II. Le contrôle approfondi de la proportionnalité de la mesure
Au-delà de l’existence d’un objectif légitime, la Cour de justice contrôle avec une attention particulière que la mesure choisie par l’État membre est bien proportionnée. Elle constate d’une part que la limite d’âge apparaît comme une exigence excessive (A) et d’autre part que son manque de cohérence achève de la disqualifier (B).
A. Le caractère excessif de la limite d’âge au regard de l’objectif
La Cour souligne que pour être proportionnée, une mesure restrictive doit être à la fois appropriée et nécessaire. Or, elle identifie des alternatives moins contraignantes pour s’assurer de l’aptitude physique des candidats. L’existence d’épreuves physiques éliminatoires dans le cadre du concours constitue un moyen direct et efficace de vérifier les capacités des candidats, indépendamment de leur âge. La Cour estime que « l’existence d’une épreuve physique éliminatoire dans le cadre du concours concerné constituerait effectivement une mesure adéquate et moins contraignante que la fixation d’une limite d’âge maximal à 30 ans ».

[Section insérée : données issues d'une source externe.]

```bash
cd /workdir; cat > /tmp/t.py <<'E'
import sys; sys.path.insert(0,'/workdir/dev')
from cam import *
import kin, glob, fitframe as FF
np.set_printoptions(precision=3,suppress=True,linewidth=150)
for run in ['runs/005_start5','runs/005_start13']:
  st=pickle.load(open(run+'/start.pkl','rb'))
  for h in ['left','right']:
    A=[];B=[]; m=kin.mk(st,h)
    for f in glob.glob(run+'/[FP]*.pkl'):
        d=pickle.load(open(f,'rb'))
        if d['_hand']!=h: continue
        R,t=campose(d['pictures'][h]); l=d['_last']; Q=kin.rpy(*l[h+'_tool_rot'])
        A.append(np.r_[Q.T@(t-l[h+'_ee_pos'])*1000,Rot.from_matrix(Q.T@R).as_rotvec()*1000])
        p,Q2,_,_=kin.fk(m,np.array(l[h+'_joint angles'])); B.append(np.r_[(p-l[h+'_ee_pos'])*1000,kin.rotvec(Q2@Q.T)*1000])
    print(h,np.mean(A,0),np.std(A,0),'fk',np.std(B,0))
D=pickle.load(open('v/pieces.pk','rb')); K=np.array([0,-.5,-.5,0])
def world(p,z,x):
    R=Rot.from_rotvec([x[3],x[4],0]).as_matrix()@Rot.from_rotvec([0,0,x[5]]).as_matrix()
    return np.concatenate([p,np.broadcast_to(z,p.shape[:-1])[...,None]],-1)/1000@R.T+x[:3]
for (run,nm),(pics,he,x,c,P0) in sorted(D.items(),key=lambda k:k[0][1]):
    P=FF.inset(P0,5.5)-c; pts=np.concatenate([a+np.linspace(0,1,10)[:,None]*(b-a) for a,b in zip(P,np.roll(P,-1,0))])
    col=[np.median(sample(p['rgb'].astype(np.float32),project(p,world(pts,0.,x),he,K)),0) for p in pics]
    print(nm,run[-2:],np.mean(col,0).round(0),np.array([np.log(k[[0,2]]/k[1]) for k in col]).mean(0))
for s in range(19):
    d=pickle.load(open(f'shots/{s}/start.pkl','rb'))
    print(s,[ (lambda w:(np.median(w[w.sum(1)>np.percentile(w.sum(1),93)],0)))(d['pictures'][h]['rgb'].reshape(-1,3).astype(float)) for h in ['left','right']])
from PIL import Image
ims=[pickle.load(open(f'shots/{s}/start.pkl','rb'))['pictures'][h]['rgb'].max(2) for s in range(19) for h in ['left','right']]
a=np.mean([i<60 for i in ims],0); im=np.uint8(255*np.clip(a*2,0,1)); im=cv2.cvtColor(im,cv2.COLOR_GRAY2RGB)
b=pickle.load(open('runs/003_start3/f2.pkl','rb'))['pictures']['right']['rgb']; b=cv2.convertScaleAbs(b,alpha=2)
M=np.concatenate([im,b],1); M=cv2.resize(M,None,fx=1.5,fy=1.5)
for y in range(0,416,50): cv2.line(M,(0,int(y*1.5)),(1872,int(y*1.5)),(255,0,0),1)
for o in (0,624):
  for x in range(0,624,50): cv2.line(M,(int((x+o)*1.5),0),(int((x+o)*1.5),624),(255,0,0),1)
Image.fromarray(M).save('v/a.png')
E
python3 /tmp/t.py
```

En privilégiant un test individuel des capacités sur une présomption générale et irréfragable liée à l’âge, la Cour réaffirme un principe fondamental de l’égalité de traitement : chaque personne doit être évaluée sur ses mérites propres. L’âge ne peut servir de critère de sélection que s’il est démontré qu’aucune autre méthode d’évaluation plus individualisée n’est possible ou pertinente, ce qui n’est manifestement pas le cas en l’espèce.
B. Le défaut de cohérence de la réglementation nationale
Enfin, la Cour met en évidence les nombreuses dérogations à la limite d’âge prévues par la réglementation nationale elle-même. Des limites d’âge supérieures, voire leur suppression, sont prévues pour les candidats déjà membres des forces de police, pour ceux ayant accompli un service militaire ou pour le personnel de l’administration civile. Ces exceptions affaiblissent considérablement la justification de la mesure.
La Cour rappelle à cet égard sa jurisprudence constante selon laquelle « une réglementation n’est propre à garantir la réalisation de l’objectif invoqué que si elle répond véritablement au souci de l’atteindre d’une manière cohérente et systématique ». L’existence de ces dérogations démontre que l’État lui-même ne considère pas l’âge de trente ans comme une condition absolument rédhibitoire pour l’exercice des fonctions de commissaire. Ce manque de cohérence interne prive la mesure de sa légitimité et confirme son caractère disproportionné, la transformant en une barrière arbitraire plutôt qu’en une exigence objectivement justifiée.